With development springing up all over the Rockaways, including the recent groundbreaking at the 117-acre Averne-by-the-Sea residential community, elected officials and community leaders said the toll is the one roadblock to an economic boom for the area.

“Speaking as a businessman in the Rockaways since 1973, I’ve had people from the mainland say we’d love to come to your place, but we hate paying the $3.50 toll to come,” said Dan Tubridy, a restaurant owner who has protested against the toll since 1974.

The bridge, which was reconstructed in 1970 and carries 20,000 vehicles per day across a six-lane, 3,000-foot span, has had a toll since 1939, when it was a four-lane drawbridge that cost 15 cents to cross.

Opponents of the toll say it unfairly taxes businesses in the Rockaways, which must pay more for deliveries. More importantly, they say, the added expense limits their customer base because people would rather eat and shop elsewhere than pay the $3.50.

“People in Howard Beach have a real aversion to this toll,” said Tubridy, of one nearby community shut off from the Rockaways by the levy.

“Anything that cuts down on business growth and job development is something we need to take a firm look at,” said Councilman James Sanders, Jr. (D-Laurelton), who is chairman of the City Council’s Economic Development committee.

Sanders said he planned to request a study from the MTA with data showing why they “hold on so religiously” to the Cross Bay toll.

Lisa Schwartz, a spokeswoman for the MTA, which operates the bridge, said “by state law we have to charge the toll.” The bond act that financed the bridge requires the toll, but Pheffer said the MTA got around the law in passing the residents’ exemption and could do so again.

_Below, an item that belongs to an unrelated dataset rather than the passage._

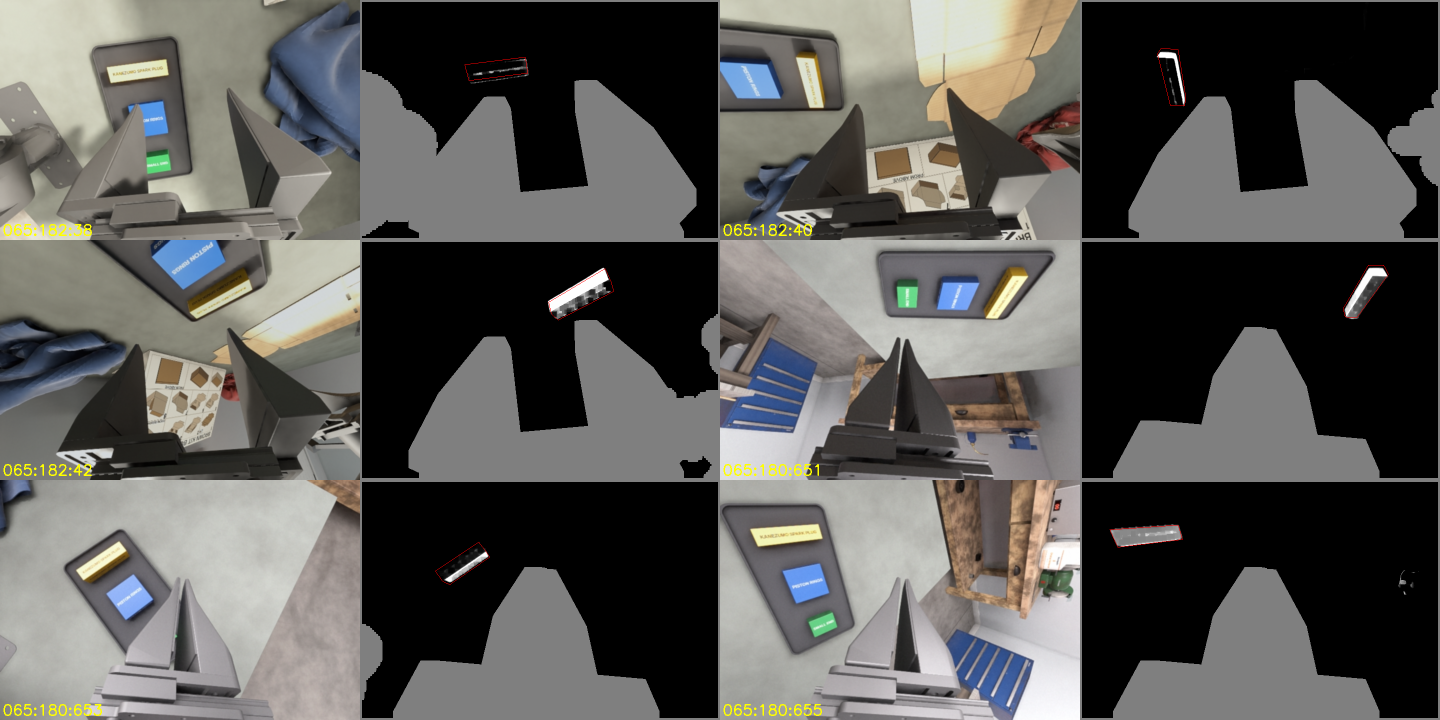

To abide by the law that maintains a toll must be collected, the MTA charges Rockaway and Broad Channel residents the $1.75, but the money is then credited back to their EZPass accounts.

“It’s amazing how creative they became when they wanted to,” said Shapiro. “When they want to do it, they can get it done.”

Tubridy hopes the MTA’s building at the bridge can be transformed into a community center if the crossing fee is eliminated. He said the bridge is actually losing money and that the toll remains in place only because of the MTA’s “institutional mind of not letting go.”

Shapiro said the bridge “basically sustains itself,” but that “it’s certainly not generating any money.” Pheffer, she said, is in the process of setting up a meeting with the MTA and other interested parties to discuss getting rid of the toll.

Until a solution can be worked out, Councilman Joseph Addabbo (D-Howard Beach) suggested the city and state stop collecting during the off season from Labor Day to Memorial Day on a trial basis.

“The Rockaways has turned the corner. It’s seen housing developments come up, businesses thriving and new ones created,” he said. “To continue in that direction things need to happen and one of those things is the removal of that toll.”